The case study involved a girl born prematurely at the University of Mississippi to a mother who was infected with HIV but did not know it. Because the mother had a high viral load at the time of delivery, and likelihood of transmission of the virus increases as viral load increases, the physician decided to test the infant for HIV and started her within 30 hours of birth on combination therapy.

The viral load test came back showing 20,000 copies of HIV. That strongly suggests she became infected in the womb and not at delivery, which is another point of high risk for mother to child transmission. While the RNA test for the virus showed that it was replication competent, there was no reason at the time to run a test used only in research and not in clinical practice to show if the virus was capable of infecting cells. A significant portion of HIV RNA has defects that leaves it incapable of infecting cells.

The infant remained on antiretroviral drugs for 18 months and then mother and daughter stopped going to clinic. They reappeared four months later and the girl had not been on therapy for much of that time. The doctors took a blood sample to measure her viral load but it was below the 20 copy level that they used.

That is when researchers from Johns Hopkins University stepped in. They used ultrasensitive tests to look for the virus but could not find it the first or subsequent times that they looked. "We were unable to detect replication competent virus," said lead author of the study Deborah Persaud. "We believe that perhaps the initiation of very early antiretroviral therapy prevented the formation of viral reservoirs in CD4 t-cells."

The child is two-and-a half years old now and apparently free from infection.

But questions remain. Was the initial viral load test accurate or was there some mix up in processing or record keeping? And was the virus capable of infecting cells? There is no stored blood sample so there is no way to answer those questions definitely.

"The question is whether the HIV DNA [detected by the study] is junk DNA or replication competent DNA." said Scott Hammer a researcher a Columbia University and vice chair of the conference. "Or is this an example of an elite controller and the baby would have cleared the virus without drugs."

Elite controllers are less than 1% of those who become infected. Their immune system has one or more unusual variations that are capable of controlling HIV infection for long periods of time, up to several decades, at very low levels and without clinical symptoms of disease.
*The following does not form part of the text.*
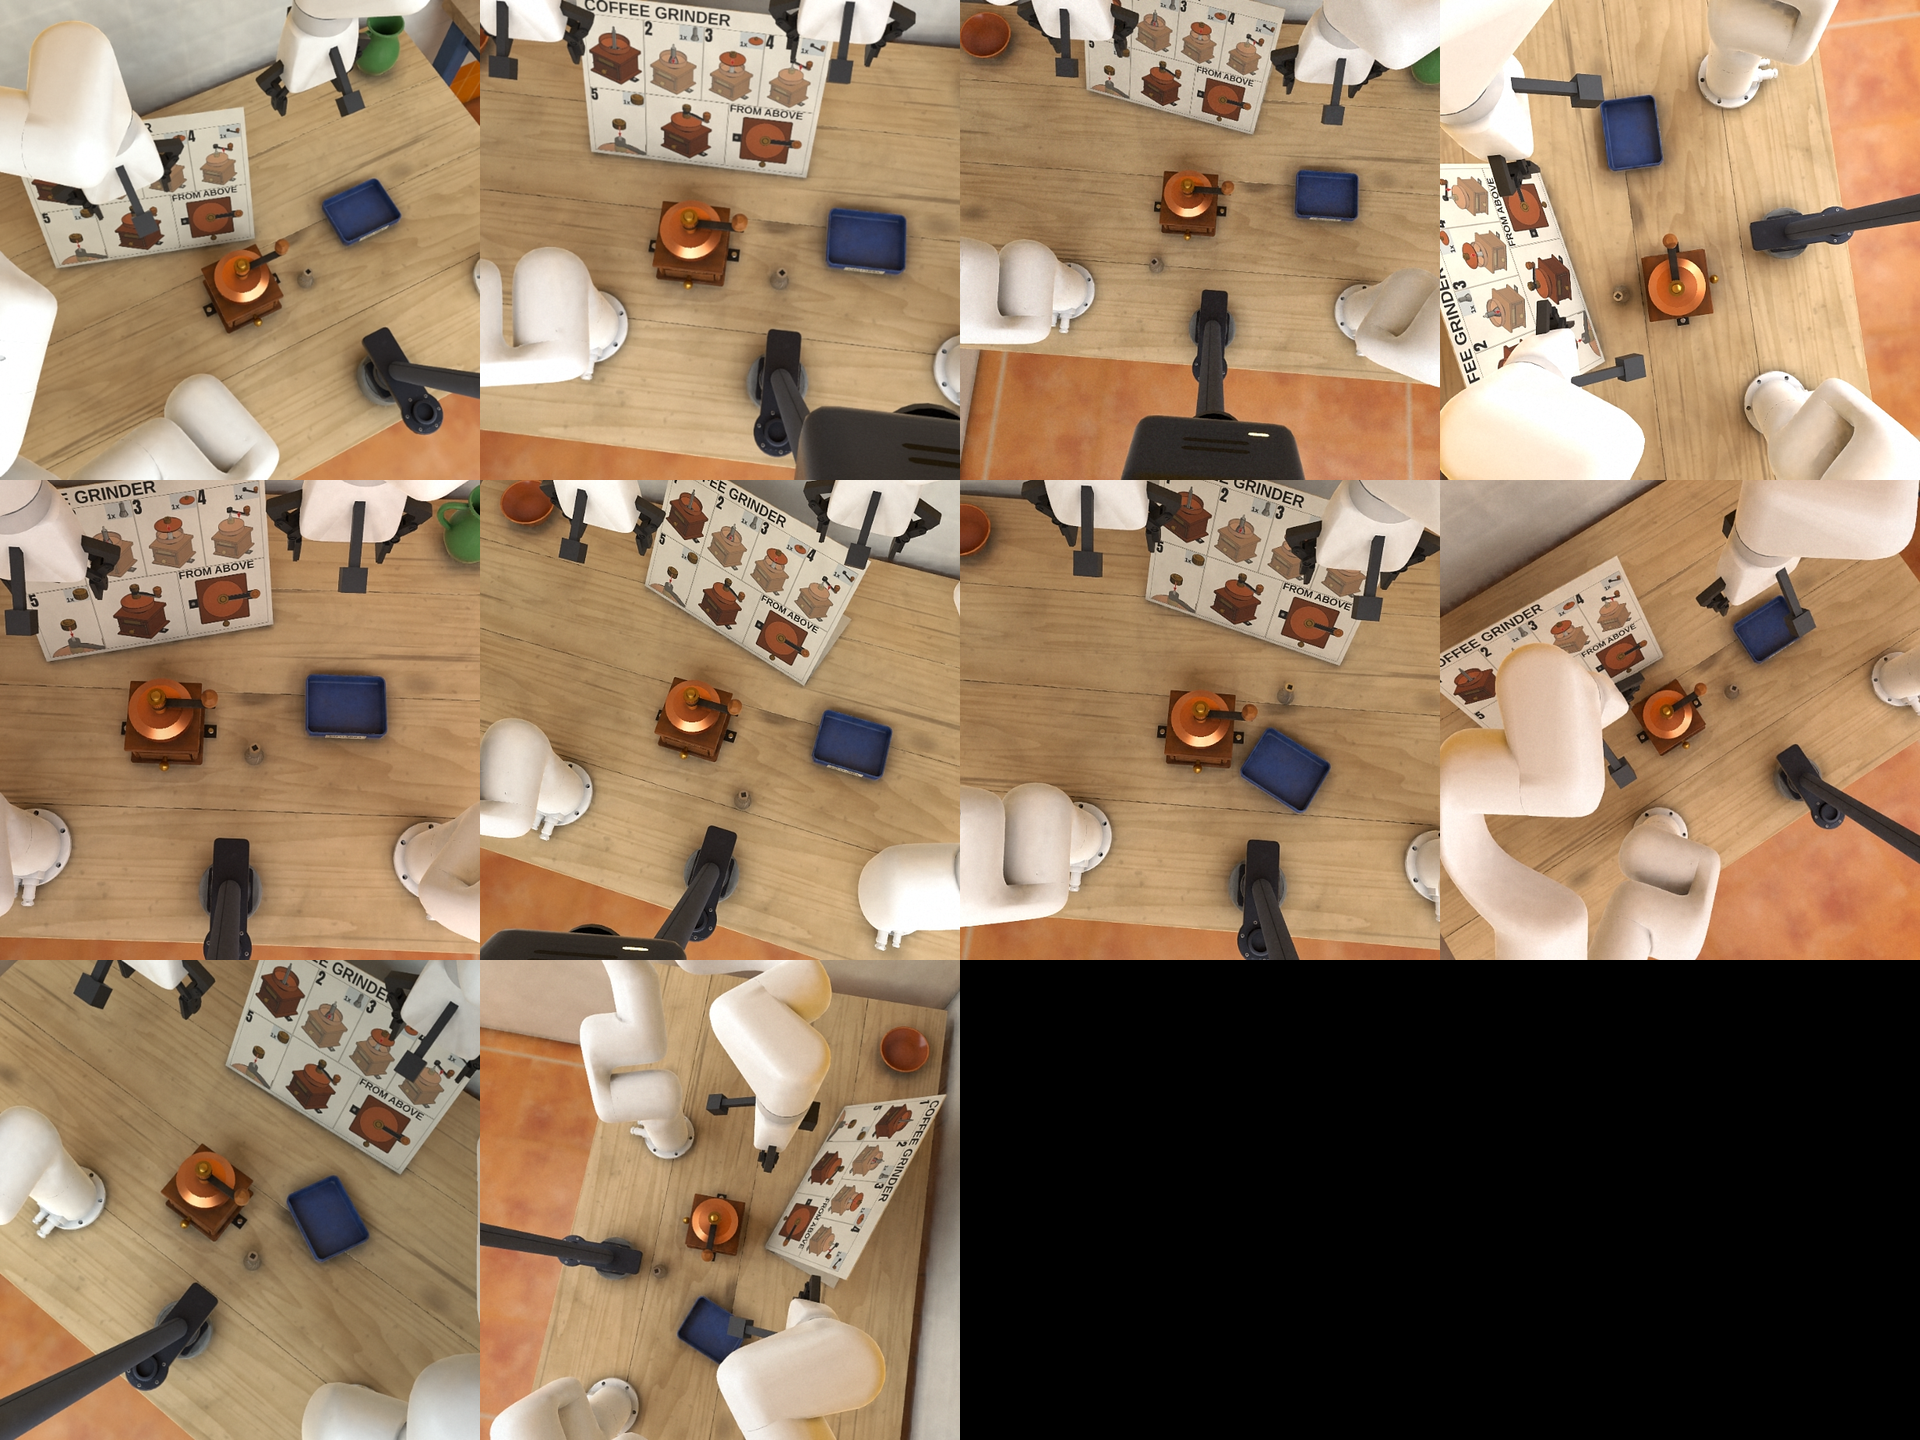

There was much initial skepticism around the first person cured of AIDS, Timothy Ray Brown, first known only as the "Berlin patient." He underwent chemotherapy for lymphoma and a bone marrow transplant to rebuild his immune system. The doctor secured a transplant match that contained a rare variation — the delta32 mutation for the CCR5 cell receptor — known to naturally confer resistance to HIV infection. It took several years of monitoring for people to become convinced that Brown had been cured.

Even if this child does prove to be cured, the immediate impact on care for people will be small because most pregnant women receive care for their HIV to prevent transmission of the virus to their child. Fewer than 50 infants a year in the US acquire HIV infection around the time of birth, said Kevin Robert Frost, who heads up amfAR (American Foundation for AIDS Research). The shortfall is not in the science but in the delivery of care.

The same can be said of mother to child transmission of HIV in the rest of the world. The tools are there to virtually eliminate such transmission; often what is lacking is the healthcare infrastructure and the political will to implement those programs.

Prevention

The news was less encouraging when it comes to using pills or microbicide gels to prevent the acquisition of HIV by women. The VOICE study enrolled 5029 primarily young single women in Africa. The complex trial had five groups and participants received either a vaginal microbicide gel containing tenofovir that was to be applied a short time prior to having sex, a daily pill of tenofovir, or Truvada, which contains tenofovir and another antiretroviral drug, or a placebo version of the gel or pill.

The gel groups in the study were stopped early when it became apparent that it would not offer any protection. The other groups continued to the end of the study, but neither of the pills proved to be protective. Tenoforvir pills had proven effective in some earlier PrEP (pre-exposure prophylaxis) studies.

"None of the products were efficacious in preventing HIV acquisition in women," said Jeanne Marrazzo, a researcher from the University of Washington who participated in the study. When they looked at stored samples to measure drug concentrations in the blood, only about 30% were using the products frequently enough to be detected in their blood. "The bottom line is that the women were not using the product."

Stigma around HIV medications appears to be a major reason why the young women were not taking the drug, she said. Others have suggested that perhaps the women were giving or selling the drug to people who were already infected.

"A long acting product would be great because it reduces the barrier to having to do something every day, if women want that product," according to Marrazzo. The monthly birth control injection Depo-Provera is popular with some women because it provides discretion that a pill might not offer, added Sharon Hillier, a leading HIV prevention researcher at the University of Pittsburgh. It would be good to develop a similar long-lasting option for HIV prevention.